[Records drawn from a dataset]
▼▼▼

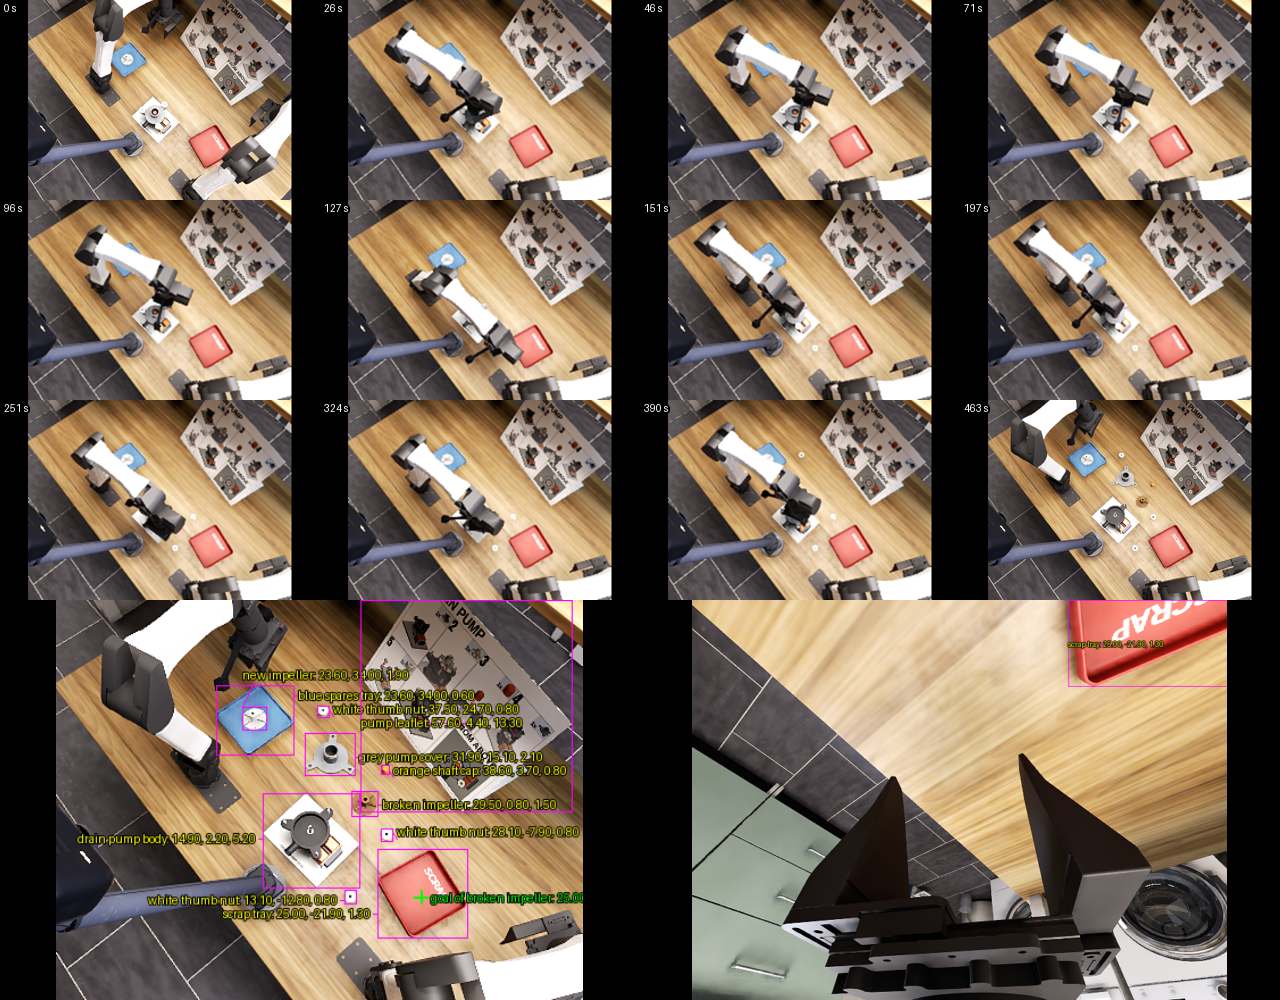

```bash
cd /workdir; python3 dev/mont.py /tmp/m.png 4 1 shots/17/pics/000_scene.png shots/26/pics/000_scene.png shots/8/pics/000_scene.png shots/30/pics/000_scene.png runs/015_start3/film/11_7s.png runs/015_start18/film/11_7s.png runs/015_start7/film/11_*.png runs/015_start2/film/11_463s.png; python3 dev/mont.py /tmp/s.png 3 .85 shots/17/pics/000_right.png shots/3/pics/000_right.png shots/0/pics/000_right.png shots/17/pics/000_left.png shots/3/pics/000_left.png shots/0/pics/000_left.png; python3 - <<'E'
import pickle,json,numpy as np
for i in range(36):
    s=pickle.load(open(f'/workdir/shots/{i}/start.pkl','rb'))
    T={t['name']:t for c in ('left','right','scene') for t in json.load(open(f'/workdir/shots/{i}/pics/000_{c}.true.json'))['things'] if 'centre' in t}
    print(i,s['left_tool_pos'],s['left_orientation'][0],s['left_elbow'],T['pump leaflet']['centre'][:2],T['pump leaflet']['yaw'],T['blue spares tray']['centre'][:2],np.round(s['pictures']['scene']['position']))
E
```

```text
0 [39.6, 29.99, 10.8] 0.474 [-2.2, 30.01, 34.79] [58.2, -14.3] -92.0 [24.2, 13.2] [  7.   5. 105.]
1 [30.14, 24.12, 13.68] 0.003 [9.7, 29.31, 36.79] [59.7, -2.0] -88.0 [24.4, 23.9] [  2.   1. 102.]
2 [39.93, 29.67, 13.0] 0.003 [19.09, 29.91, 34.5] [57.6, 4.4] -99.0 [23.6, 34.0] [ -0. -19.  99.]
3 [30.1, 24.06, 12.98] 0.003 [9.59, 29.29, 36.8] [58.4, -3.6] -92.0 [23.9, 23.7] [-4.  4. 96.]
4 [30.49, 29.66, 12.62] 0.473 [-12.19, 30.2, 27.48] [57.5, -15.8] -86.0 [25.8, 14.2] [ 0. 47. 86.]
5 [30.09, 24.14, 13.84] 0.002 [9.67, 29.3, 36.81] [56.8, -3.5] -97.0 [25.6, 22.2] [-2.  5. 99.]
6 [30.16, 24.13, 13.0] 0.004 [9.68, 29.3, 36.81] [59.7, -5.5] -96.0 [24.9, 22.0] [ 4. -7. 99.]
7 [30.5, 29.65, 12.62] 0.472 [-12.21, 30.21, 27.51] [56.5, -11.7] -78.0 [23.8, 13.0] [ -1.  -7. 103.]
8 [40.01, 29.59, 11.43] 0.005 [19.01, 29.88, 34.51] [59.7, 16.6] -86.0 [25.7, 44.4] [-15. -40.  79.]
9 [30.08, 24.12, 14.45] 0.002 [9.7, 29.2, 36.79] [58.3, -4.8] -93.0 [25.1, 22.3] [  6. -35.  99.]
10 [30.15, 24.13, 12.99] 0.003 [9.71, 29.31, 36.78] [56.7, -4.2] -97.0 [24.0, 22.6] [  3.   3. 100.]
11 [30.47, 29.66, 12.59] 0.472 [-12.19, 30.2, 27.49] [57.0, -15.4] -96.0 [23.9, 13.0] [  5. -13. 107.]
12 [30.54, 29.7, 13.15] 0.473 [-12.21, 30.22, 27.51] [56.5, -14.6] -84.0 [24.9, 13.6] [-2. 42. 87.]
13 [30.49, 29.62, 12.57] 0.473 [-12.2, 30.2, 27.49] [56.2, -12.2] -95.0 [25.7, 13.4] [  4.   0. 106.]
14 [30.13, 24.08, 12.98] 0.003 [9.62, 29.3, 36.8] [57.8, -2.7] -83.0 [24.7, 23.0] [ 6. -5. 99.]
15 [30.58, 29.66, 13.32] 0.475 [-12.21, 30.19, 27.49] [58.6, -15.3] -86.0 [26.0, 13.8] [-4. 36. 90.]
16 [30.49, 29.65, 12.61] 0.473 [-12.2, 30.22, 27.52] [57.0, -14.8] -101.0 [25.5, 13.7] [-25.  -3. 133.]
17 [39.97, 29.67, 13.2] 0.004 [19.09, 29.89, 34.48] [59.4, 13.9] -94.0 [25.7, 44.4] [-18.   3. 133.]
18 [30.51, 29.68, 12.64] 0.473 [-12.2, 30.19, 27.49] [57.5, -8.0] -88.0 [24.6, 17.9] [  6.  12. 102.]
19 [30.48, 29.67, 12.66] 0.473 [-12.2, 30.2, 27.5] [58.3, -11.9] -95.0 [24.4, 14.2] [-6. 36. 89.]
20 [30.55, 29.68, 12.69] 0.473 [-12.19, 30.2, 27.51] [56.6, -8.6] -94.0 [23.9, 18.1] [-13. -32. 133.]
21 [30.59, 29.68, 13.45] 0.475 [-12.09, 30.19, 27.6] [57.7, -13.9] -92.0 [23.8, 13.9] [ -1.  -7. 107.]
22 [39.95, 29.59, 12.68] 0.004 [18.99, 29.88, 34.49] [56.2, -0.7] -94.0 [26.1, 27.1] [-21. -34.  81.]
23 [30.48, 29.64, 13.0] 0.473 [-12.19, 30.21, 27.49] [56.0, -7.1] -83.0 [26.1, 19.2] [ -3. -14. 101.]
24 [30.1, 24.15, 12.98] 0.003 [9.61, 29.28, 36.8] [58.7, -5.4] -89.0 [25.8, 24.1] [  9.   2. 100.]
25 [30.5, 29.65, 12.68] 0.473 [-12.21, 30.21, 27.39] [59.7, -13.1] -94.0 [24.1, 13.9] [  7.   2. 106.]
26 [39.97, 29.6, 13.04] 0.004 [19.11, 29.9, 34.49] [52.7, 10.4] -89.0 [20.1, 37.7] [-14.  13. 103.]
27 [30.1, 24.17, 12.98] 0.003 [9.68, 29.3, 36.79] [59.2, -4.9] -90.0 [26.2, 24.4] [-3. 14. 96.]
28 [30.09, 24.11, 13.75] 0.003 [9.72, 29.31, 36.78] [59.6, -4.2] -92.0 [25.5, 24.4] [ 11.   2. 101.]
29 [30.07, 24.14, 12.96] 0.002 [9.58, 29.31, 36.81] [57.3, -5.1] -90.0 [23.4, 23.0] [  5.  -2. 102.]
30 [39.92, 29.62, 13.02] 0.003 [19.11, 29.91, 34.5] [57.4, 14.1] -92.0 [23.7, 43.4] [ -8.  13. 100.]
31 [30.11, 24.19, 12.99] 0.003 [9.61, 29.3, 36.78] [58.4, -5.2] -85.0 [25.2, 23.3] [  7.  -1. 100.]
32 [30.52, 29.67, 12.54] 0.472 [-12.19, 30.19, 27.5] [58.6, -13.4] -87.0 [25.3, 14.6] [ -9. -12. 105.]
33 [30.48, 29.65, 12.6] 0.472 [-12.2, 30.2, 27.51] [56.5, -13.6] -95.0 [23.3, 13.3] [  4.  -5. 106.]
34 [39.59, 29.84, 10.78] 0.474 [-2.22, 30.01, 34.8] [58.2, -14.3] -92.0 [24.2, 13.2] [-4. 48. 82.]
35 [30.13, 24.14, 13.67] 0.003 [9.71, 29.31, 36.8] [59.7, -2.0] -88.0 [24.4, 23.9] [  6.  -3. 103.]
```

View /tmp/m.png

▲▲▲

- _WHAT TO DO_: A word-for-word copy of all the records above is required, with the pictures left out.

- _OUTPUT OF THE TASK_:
```bash
cd /workdir; python3 dev/mont.py /tmp/m.png 4 1 shots/17/pics/000_scene.png shots/26/pics/000_scene.png shots/8/pics/000_scene.png shots/30/pics/000_scene.png runs/015_start3/film/11_7s.png runs/015_start18/film/11_7s.png runs/015_start7/film/11_*.png runs/015_start2/film/11_463s.png; python3 dev/mont.py /tmp/s.png 3 .85 shots/17/pics/000_right.png shots/3/pics/000_right.png shots/0/pics/000_right.png shots/17/pics/000_left.png shots/3/pics/000_left.png shots/0/pics/000_left.png; python3 - <<'E'
import pickle,json,numpy as np
for i in range(36):
    s=pickle.load(open(f'/workdir/shots/{i}/start.pkl','rb'))
    T={t['name']:t for c in ('left','right','scene') for t in json.load(open(f'/workdir/shots/{i}/pics/000_{c}.true.json'))['things'] if 'centre' in t}
    print(i,s['left_tool_pos'],s['left_orientation'][0],s['left_elbow'],T['pump leaflet']['centre'][:2],T['pump leaflet']['yaw'],T['blue spares tray']['centre'][:2],np.round(s['pictures']['scene']['position']))
E
```

```text
0 [39.6, 29.99, 10.8] 0.474 [-2.2, 30.01, 34.79] [58.2, -14.3] -92.0 [24.2, 13.2] [  7.   5. 105.]
1 [30.14, 24.12, 13.68] 0.003 [9.7, 29.31, 36.79] [59.7, -2.0] -88.0 [24.4, 23.9] [  2.   1. 102.]
2 [39.93, 29.67, 13.0] 0.003 [19.09, 29.91, 34.5] [57.6, 4.4] -99.0 [23.6, 34.0] [ -0. -19.  99.]
3 [30.1, 24.06, 12.98] 0.003 [9.59, 29.29, 36.8] [58.4, -3.6] -92.0 [23.9, 23.7] [-4.  4. 96.]
4 [30.49, 29.66, 12.62] 0.473 [-12.19, 30.2, 27.48] [57.5, -15.8] -86.0 [25.8, 14.2] [ 0. 47. 86.]
5 [30.09, 24.14, 13.84] 0.002 [9.67, 29.3, 36.81] [56.8, -3.5] -97.0 [25.6, 22.2] [-2.  5. 99.]
6 [30.16, 24.13, 13.0] 0.004 [9.68, 29.3, 36.81] [59.7, -5.5] -96.0 [24.9, 22.0] [ 4. -7. 99.]
7 [30.5, 29.65, 12.62] 0.472 [-12.21, 30.21, 27.51] [56.5, -11.7] -78.0 [23.8, 13.0] [ -1.  -7. 103.]
8 [40.01, 29.59, 11.43] 0.005 [19.01, 29.88, 34.51] [59.7, 16.6] -86.0 [25.7, 44.4] [-15. -40.  79.]
9 [30.08, 24.12, 14.45] 0.002 [9.7, 29.2, 36.79] [58.3, -4.8] -93.0 [25.1, 22.3] [  6. -35.  99.]
10 [30.15, 24.13, 12.99] 0.003 [9.71, 29.31, 36.78] [56.7, -4.2] -97.0 [24.0, 22.6] [  3.   3. 100.]
11 [30.47, 29.66, 12.59] 0.472 [-12.19, 30.2, 27.49] [57.0, -15.4] -96.0 [23.9, 13.0] [  5. -13. 107.]
12 [30.54, 29.7, 13.15] 0.473 [-12.21, 30.22, 27.51] [56.5, -14.6] -84.0 [24.9, 13.6] [-2. 42. 87.]
13 [30.49, 29.62, 12.57] 0.473 [-12.2, 30.2, 27.49] [56.2, -12.2] -95.0 [25.7, 13.4] [  4.   0. 106.]
14 [30.13, 24.08, 12.98] 0.003 [9.62, 29.3, 36.8] [57.8, -2.7] -83.0 [24.7, 23.0] [ 6. -5. 99.]
15 [30.58, 29.66, 13.32] 0.475 [-12.21, 30.19, 27.49] [58.6, -15.3] -86.0 [26.0, 13.8] [-4. 36. 90.]
16 [30.49, 29.65, 12.61] 0.473 [-12.2, 30.22, 27.52] [57.0, -14.8] -101.0 [25.5, 13.7] [-25.  -3. 133.]
17 [39.97, 29.67, 13.2] 0.004 [19.09, 29.89, 34.48] [59.4, 13.9] -94.0 [25.7, 44.4] [-18.   3. 133.]
18 [30.51, 29.68, 12.64] 0.473 [-12.2, 30.19, 27.49] [57.5, -8.0] -88.0 [24.6, 17.9] [  6.  12. 102.]
19 [30.48, 29.67, 12.66] 0.473 [-12.2, 30.2, 27.5] [58.3, -11.9] -95.0 [24.4, 14.2] [-6. 36. 89.]
20 [30.55, 29.68, 12.69] 0.473 [-12.19, 30.2, 27.51] [56.6, -8.6] -94.0 [23.9, 18.1] [-13. -32. 133.]
21 [30.59, 29.68, 13.45] 0.475 [-12.09, 30.19, 27.6] [57.7, -13.9] -92.0 [23.8, 13.9] [ -1.  -7. 107.]
22 [39.95, 29.59, 12.68] 0.004 [18.99, 29.88, 34.49] [56.2, -0.7] -94.0 [26.1, 27.1] [-21. -34.  81.]
23 [30.48, 29.64, 13.0] 0.473 [-12.19, 30.21, 27.49] [56.0, -7.1] -83.0 [26.1, 19.2] [ -3. -14. 101.]
24 [30.1, 24.15, 12.98] 0.003 [9.61, 29.28, 36.8] [58.7, -5.4] -89.0 [25.8, 24.1] [  9.   2. 100.]
25 [30.5, 29.65, 12.68] 0.473 [-12.21, 30.21, 27.39] [59.7, -13.1] -94.0 [24.1, 13.9] [  7.   2. 106.]
26 [39.97, 29.6, 13.04] 0.004 [19.11, 29.9, 34.49] [52.7, 10.4] -89.0 [20.1, 37.7] [-14.  13. 103.]
27 [30.1, 24.17, 12.98] 0.003 [9.68, 29.3, 36.79] [59.2, -4.9] -90.0 [26.2, 24.4] [-3. 14. 96.]
28 [30.09, 24.11, 13.75] 0.003 [9.72, 29.31, 36.78] [59.6, -4.2] -92.0 [25.5, 24.4] [ 11.   2. 101.]
29 [30.07, 24.14, 12.96] 0.002 [9.58, 29.31, 36.81] [57.3, -5.1] -90.0 [23.4, 23.0] [  5.  -2. 102.]
30 [39.92, 29.62, 13.02] 0.003 [19.11, 29.91, 34.5] [57.4, 14.1] -92.0 [23.7, 43.4] [ -8.  13. 100.]
31 [30.11, 24.19, 12.99] 0.003 [9.61, 29.3, 36.78] [58.4, -5.2] -85.0 [25.2, 23.3] [  7.  -1. 100.]
32 [30.52, 29.67, 12.54] 0.472 [-12.19, 30.19, 27.5] [58.6, -13.4] -87.0 [25.3, 14.6] [ -9. -12. 105.]
33 [30.48, 29.65, 12.6] 0.472 [-12.2, 30.2, 27.51] [56.5, -13.6] -95.0 [23.3, 13.3] [  4.  -5. 106.]
34 [39.59, 29.84, 10.78] 0.474 [-2.22, 30.01, 34.8] [58.2, -14.3] -92.0 [24.2, 13.2] [-4. 48. 82.]
35 [30.13, 24.14, 13.67] 0.003 [9.71, 29.31, 36.8] [59.7, -2.0] -88.0 [24.4, 23.9] [  6.  -3. 103.]
```

View /tmp/m.png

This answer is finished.